I really would like to take this opportunity to ask you few questions and maybe enter into the topic.

• Benzlaminopurine (BAP) I Bought it…is it needed?
• PPM I didn’t buy as it is very expensive ( BAP as well). I read some protocols are not using PPM.
• Protocols: any link to free sources? Protocols specific for different type of explants. leaves is more difficult that stems? Could be root?
• Tricky one: what’s your opinion about mushroom incubator ( which simulate a laminar flow but without the HEPA filter, etc,etc,etc,etc) I like Plants in Jars YTVideos. + Kitchen well clean + pressur cooker as autoclave or microwave as steriliser.
  Which % of success would you believe I could achieve?
• Timing. After success can you control the grow to reduce or accelerate the passage to acclimation? Any link about timing from a leaf to be a 5’ cut. How long does it take? Can you use tissue culture and fridge to store genetics for long time ( 1-2 years before need to change medium)?
• DIY/Homemade: any link/info appreciated.

Many thanks!!!

Been journeying down this rabbit hole myself recently.l

Thank you for starting this thread, I’m going to do some reading!

Here you go, I posted in-line, in BOLD:

Thank you so much for this topic ! One quick question. Can an agar-malt solution ( designed for mushroom culture) be used as a base medium for plant tissue culture? Thank you

You would not want to use MEA in plant tissue culture. Plants feed off the carbon from sucrose. Fungus feed off MEA and use malt as a sugar source.

One thing to consider though if you have mycology experience is that you already have a jump start since you know sterile technique!

No words SC_Jedi, very much appreciated all your answers and tips.!!Very clear and I will definitely follow them in some experiment.

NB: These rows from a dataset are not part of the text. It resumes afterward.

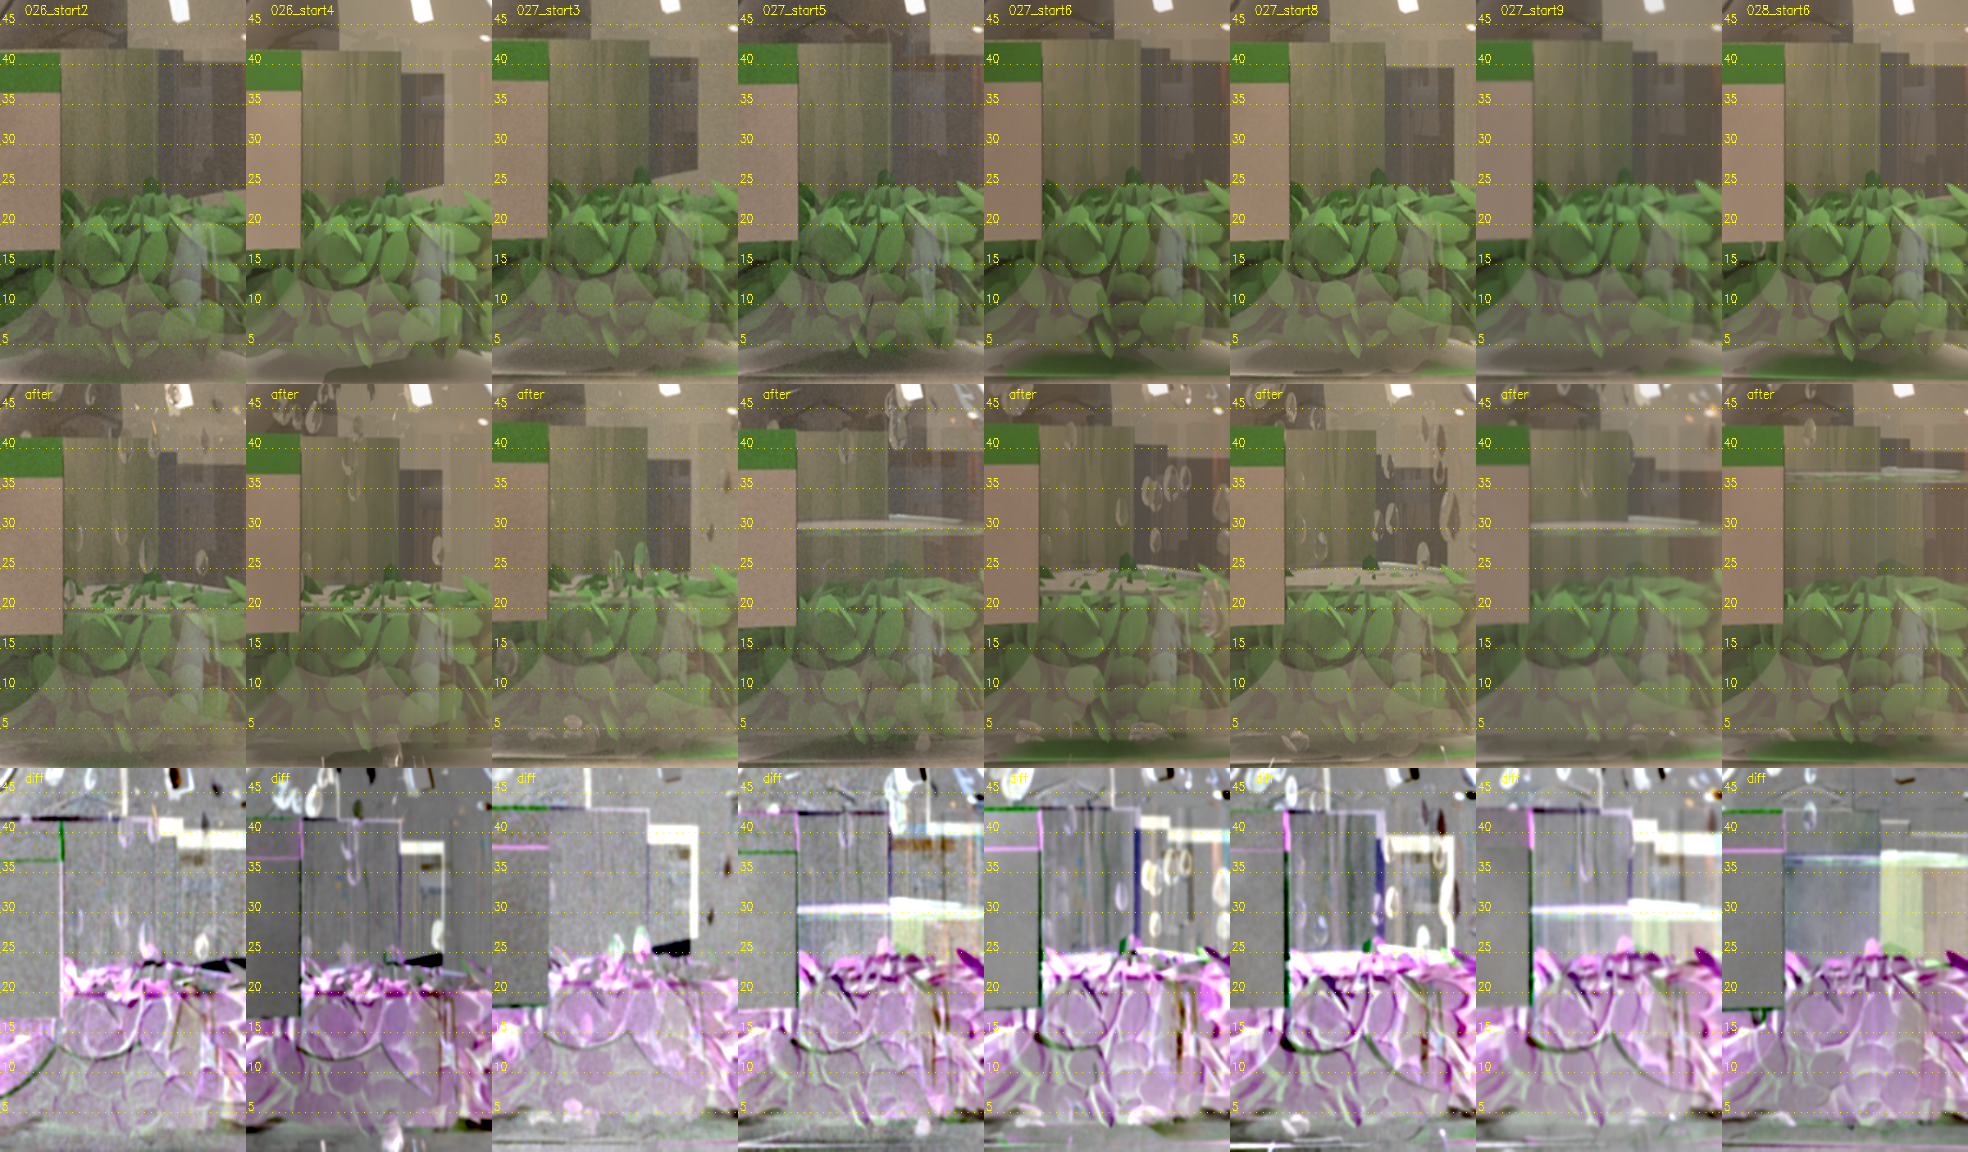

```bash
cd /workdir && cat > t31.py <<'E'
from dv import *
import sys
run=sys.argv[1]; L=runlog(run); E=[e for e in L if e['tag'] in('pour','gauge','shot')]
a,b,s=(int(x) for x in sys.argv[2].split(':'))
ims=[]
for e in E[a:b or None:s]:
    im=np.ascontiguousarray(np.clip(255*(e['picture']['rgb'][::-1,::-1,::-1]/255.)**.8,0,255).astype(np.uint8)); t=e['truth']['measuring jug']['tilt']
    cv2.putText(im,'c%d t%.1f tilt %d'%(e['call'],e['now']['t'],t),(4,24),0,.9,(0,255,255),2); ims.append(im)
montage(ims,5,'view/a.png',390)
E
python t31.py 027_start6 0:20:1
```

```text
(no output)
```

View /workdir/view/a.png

Note: sorry 5 inch not foot

Dear @SCJedi,

If possible I would like to back to you with two questions:

• Lighting: what’s the minimum light requirements you consider is needed for the tissue culture ? Light cycle as well would be appreciated.
• Temperature and environmental conditions.
  Again minimum requirement with the intent to preserve genetics more than clean mother and clone back ( if this makes sense).

Many thanks in advance

Hi @Rhizome,

Light at 50umol and 18 hours of light are fine since these are all veg cloning lights work great. Most papers say 25 degrees C which is about 77 F. I aim for 75-80.

Many thanks!

I will try in few weeks or so…I hope to post some pic after for your comments and check results.

I’m at the beginning of taking a deep dive into TC and this is great. Thank you so much @SCJedi for the information. Watching intently!